Etant donné que ce travail n’a aucune place et aucun sens en Algérie, que fait l’homme politique alors ? Active-t-il pour rendre l’Algérie aux Algériens(nes) ?

Que font les hommes de la politique pour l’Algérie pour que, eux, soient à l’abri de la misère sociale grâce aux ressources naturelles alors que d’autres Algériens(es) comme eux, aussi, ne soient pas protégés de cette situation ? Quel travail et quel effort fournissent ces hommes politiques pour recevoir des rémunérations colossales ? Quelle différence y a-t-il entre ces hommes politiques et les Algériens qui ne travaillent pas ? Quelle morale religieuse ou humaine accepte ce fait ?
Ces hommes politiques sont-ils réellement convaincus d’une cause porteuse d’idéologie ? Sont-ils capables d’apporter des réponses techniques par rapport aux besoins des populations ?
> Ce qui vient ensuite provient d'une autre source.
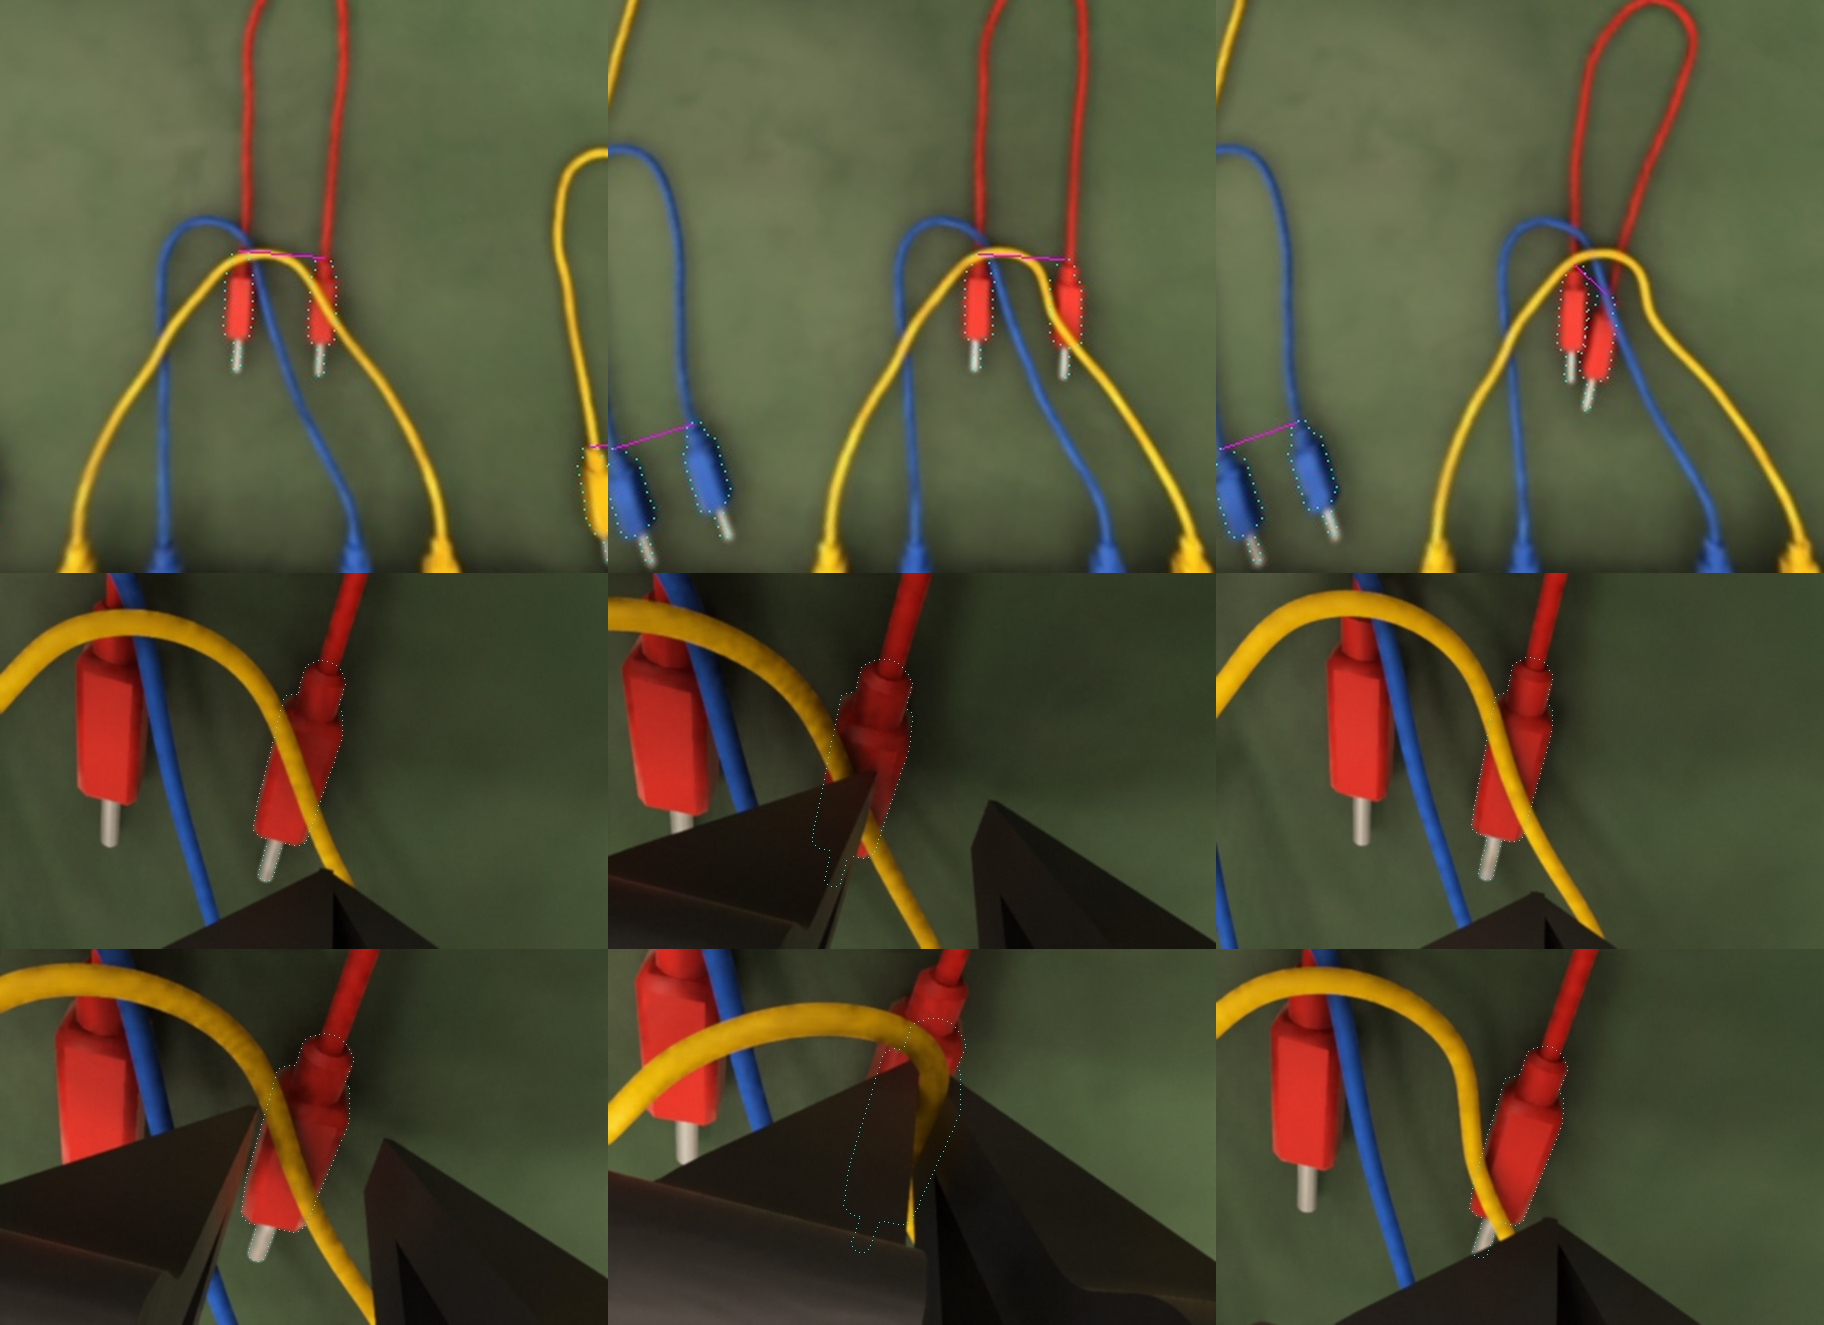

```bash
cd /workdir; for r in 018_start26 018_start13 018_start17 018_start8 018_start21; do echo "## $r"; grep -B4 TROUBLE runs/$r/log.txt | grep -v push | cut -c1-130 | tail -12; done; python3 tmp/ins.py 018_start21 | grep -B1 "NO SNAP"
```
Ce qui est certain, c’est que la plupart qui se prétendent être des activistes dans des parties politiques ne connaissent pas si leurs partis ont réellement un fil conducteur qui fixe une idéologie particulière. Certains d’entre eux souffrent d’un déficit intellectuel et ne savent pas la définition exacte de ce que c’est le socialisme, le capitalisme, le libéralisme ou le communisme. Ce déficit de formation idéologique explique le comportement de certains qui migrent d’un parti à un autre en fonction de leurs propres intérêts.
Pour finir, je dois dire que la grande crainte viendra avec les nouvelles stratégies des partis politiques qui vont bousculer les anciens, et nous en sommes loin pour savoir à quelle vitesse ils peuvent aller pour diviser ce qui est déjà divisé ?


Notes :
1) Lahouari Addi, Pluralisme politique et Islam dans le monde arabe, in Pouvoirs, 2003, n° 104.